In this field, sensor technology is still experiencing a significant reduction in size and price. Simultaneously, the performance and accuracy has been improved to provide detailed 3D structural information on tunnels, roads, urban scenes and industrial sites. 

Other examples include vehicle-mounted kinematic mapping systems for road and street data for autonomous driving; backpack scanning for collecting 3D data from cultural heritage sites, buildings, streets and terrain. GNSS-IMU and SLAM-based laser scanning systems will be mounted on virtually any kind of platform in varying environments,

5. AR/VR integrating with laser scanning 

While Augmented Reality and Virtual Reality can be considered as an outcome of scanning technology, developments in this area will also drive the future of scanning technology

Apple is reportedly hoping to deliver a long-range 3D camera system in a future iPhone by 2020 at the earliest, according to Bloomberg. However, it wouldn't be possible with the dot projection scheme Apple relies upon for its existing TrueDepth camera technology. Instead, the company will likely turn to laser scanning. With a laser-aided, 3D depth mapping system, future iPhones would be able to scan entire rooms, and more accurately represent the position and proportions of computer-generated objects in the real world. 

6. Modelling the future

These are remarkable times for the intersection of data science and scanning technology in computer and robotic vision. Technology has matured to the point where it is viable to equip smartphones, robots, autonomous/connected vehicles, and other mobile devices and machines with an array of sensors. 

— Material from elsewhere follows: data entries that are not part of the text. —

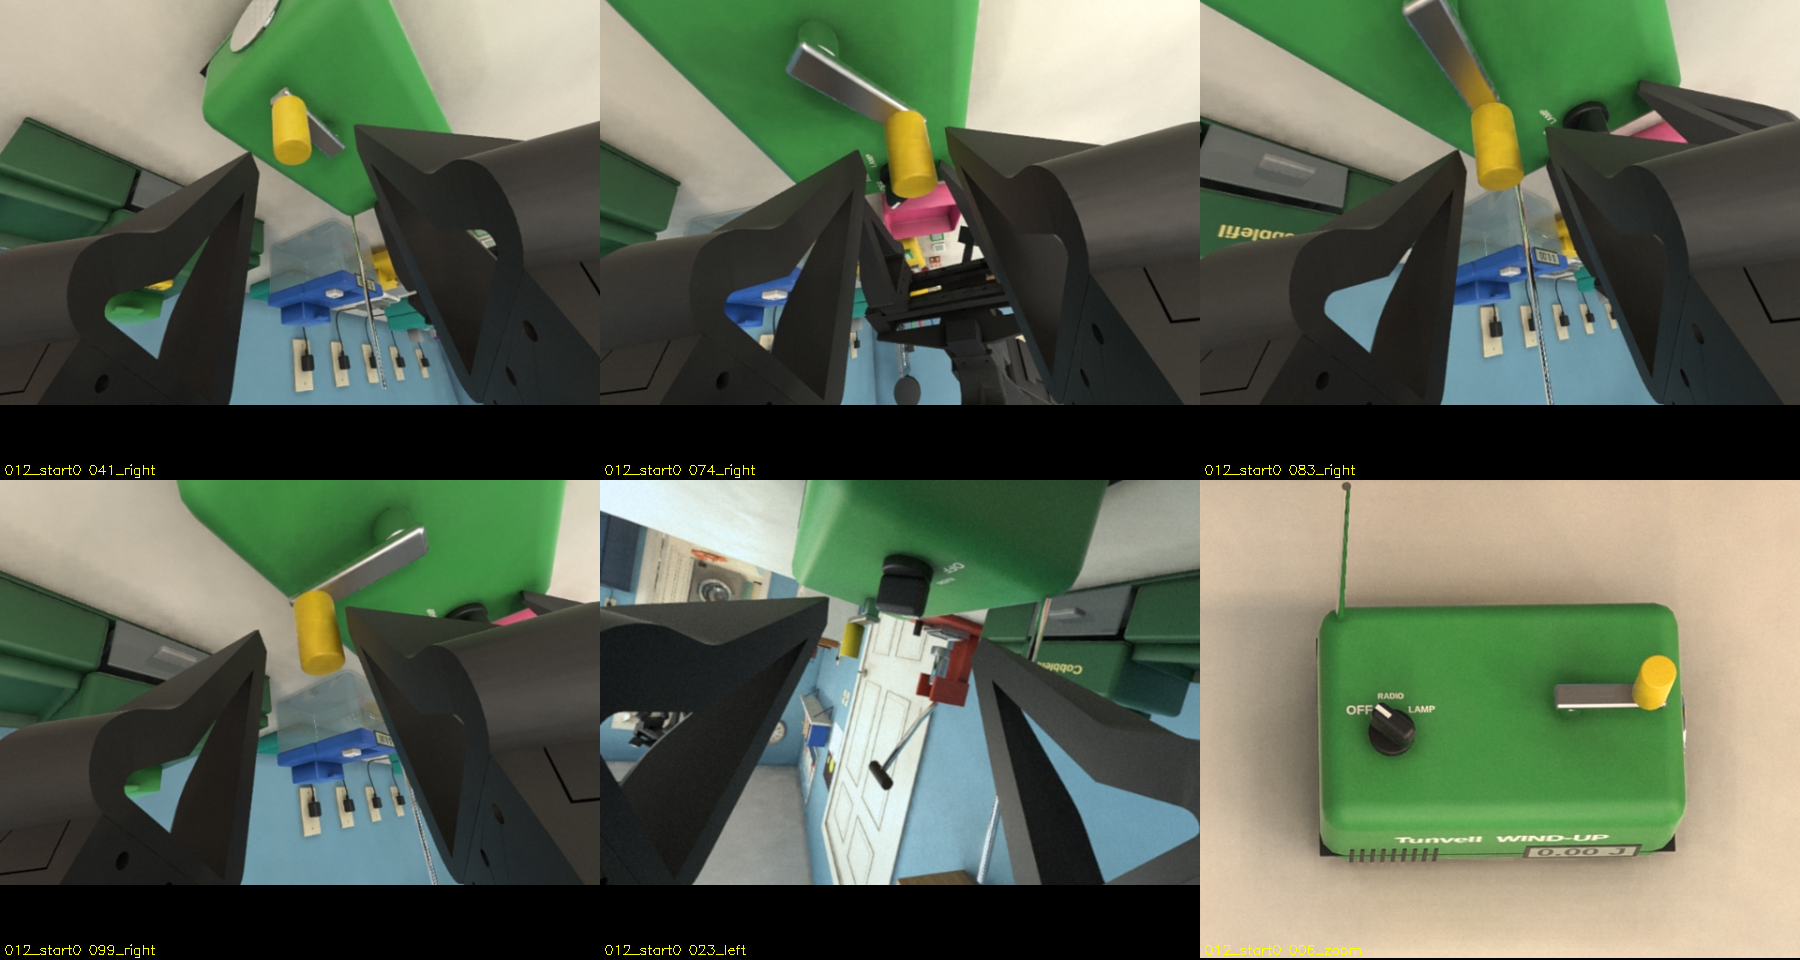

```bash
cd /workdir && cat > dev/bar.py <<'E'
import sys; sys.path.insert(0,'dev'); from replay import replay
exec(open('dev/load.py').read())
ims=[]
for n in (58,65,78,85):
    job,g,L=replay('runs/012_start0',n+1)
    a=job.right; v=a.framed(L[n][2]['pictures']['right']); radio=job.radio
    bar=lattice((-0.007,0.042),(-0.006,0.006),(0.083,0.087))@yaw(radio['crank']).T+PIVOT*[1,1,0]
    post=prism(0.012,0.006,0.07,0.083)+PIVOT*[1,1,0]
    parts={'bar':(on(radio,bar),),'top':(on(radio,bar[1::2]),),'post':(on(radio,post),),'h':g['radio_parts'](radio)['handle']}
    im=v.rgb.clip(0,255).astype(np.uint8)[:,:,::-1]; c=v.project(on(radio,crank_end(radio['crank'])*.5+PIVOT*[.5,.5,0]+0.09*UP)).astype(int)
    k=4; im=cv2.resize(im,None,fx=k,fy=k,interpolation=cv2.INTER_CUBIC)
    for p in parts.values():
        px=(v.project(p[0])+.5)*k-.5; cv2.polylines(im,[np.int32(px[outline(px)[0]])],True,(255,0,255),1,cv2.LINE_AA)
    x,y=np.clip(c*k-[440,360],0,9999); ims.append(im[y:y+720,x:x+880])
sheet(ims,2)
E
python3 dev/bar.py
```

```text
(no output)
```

Developments in laser scanning and point cloud processing will provide significant impetus and cost savings via automation of mapping processed with improved output and quality of data. Combined with the rich datasets produced by sensors, devices and machines will perform a variety of impressive and challenging tasks. 

Multimodal LiDAR data will increasingly be used with aircraft, drones, vehicles, backpacks and handheld mapping systems all serving as a means to gather complementary data for virtually any task imaginable.

Dense point clouds with multispectral information will provide a common starting point for automated modelling workflows and direct visualisation applications providing a platform for many as yet unknown future applications.

Laser scanners will become better, small and more mobile 

The story of laser scanners is not too different from most evolving technologies — they are becoming better, cheaper and smaller. The real change is to the use cases. As any technology becomes more easily accessible, new ways to apply that technology become viable. 

The expansion of applications for laser scanners are already starting to be seen. Driven by smaller and cheaper scanners, armed with the aforementioned improvements to point cloud registration, land surveyors have become integral members of many engineering and construction projects. By providing scan data to inform the basis of 3D CAD models and enable quality assurance checks of prefabricated materials and project stages, efficiency and outcome improvements are delivered.  

The development of scanners like the Leica BLK360 (one of the smallest and lightest scanners on the market today) has delivered access to laser scanner technology to even the smallest businesses and survey professionals. What is clear is that laser scanners will continue to improve — it’s down to businesses to decide which doors this opens for real use-case changes. It’s an exciting time.